Sunday, April 20, 2014
PORTLAND — Megan Townsend said Wednesday that she had decided not to cooperate with police by giving her eyewitness account of an attack on a woman last summer – until she went on her own to visit the victim in the hospital.
During opening statements, defense attorney Daniel Lilley tries to convince the jury that his client is guilty of aggravated assault, but not elevated aggravated assault or attempted murder.
Gordon Chibroski / Staff Photographer
Eric Gwaro, 28, is charged with attempted murder and elevated aggravated assault.
Gordon Chibroski / Staff Photographer
Townsend said she changed her mind after seeing Sherri York lying unconscious at Maine Medical Center. York remained in the hospital for about a month and a half after she was attacked on Aug. 12, 2012, in Portland.
Townsend testified Wednesday in Cumberland County Unified Criminal Court during the second day of the trial of Scarborough firefighter Eric Gwaro.
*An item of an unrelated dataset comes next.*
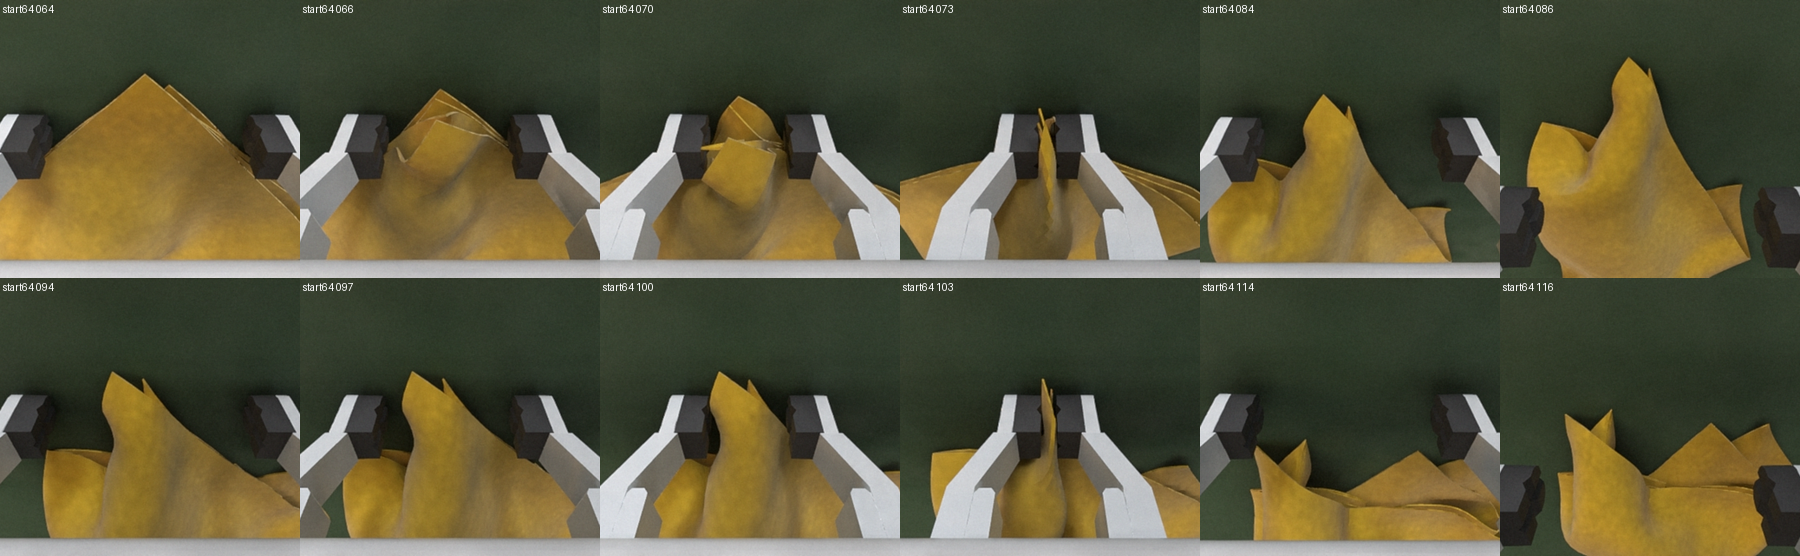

He is accused of attempted murder in the beating of York, who suffered permanent injuries in the attack.
"I needed something to give me strength to do the right thing," Townsend said of her hospital visit.
Townsend testified that she told police she had watched the attack from the bedroom window of her fourth-floor apartment on Montgomery Street in Portland's east end.
Townsend, who was Megan Lichterman at the time of the attack, said her now-husband Ryan Townsend woke her around 3 a.m. and told her to look out the window toward the intersection of Montgomery Street and Cumberland Avenue.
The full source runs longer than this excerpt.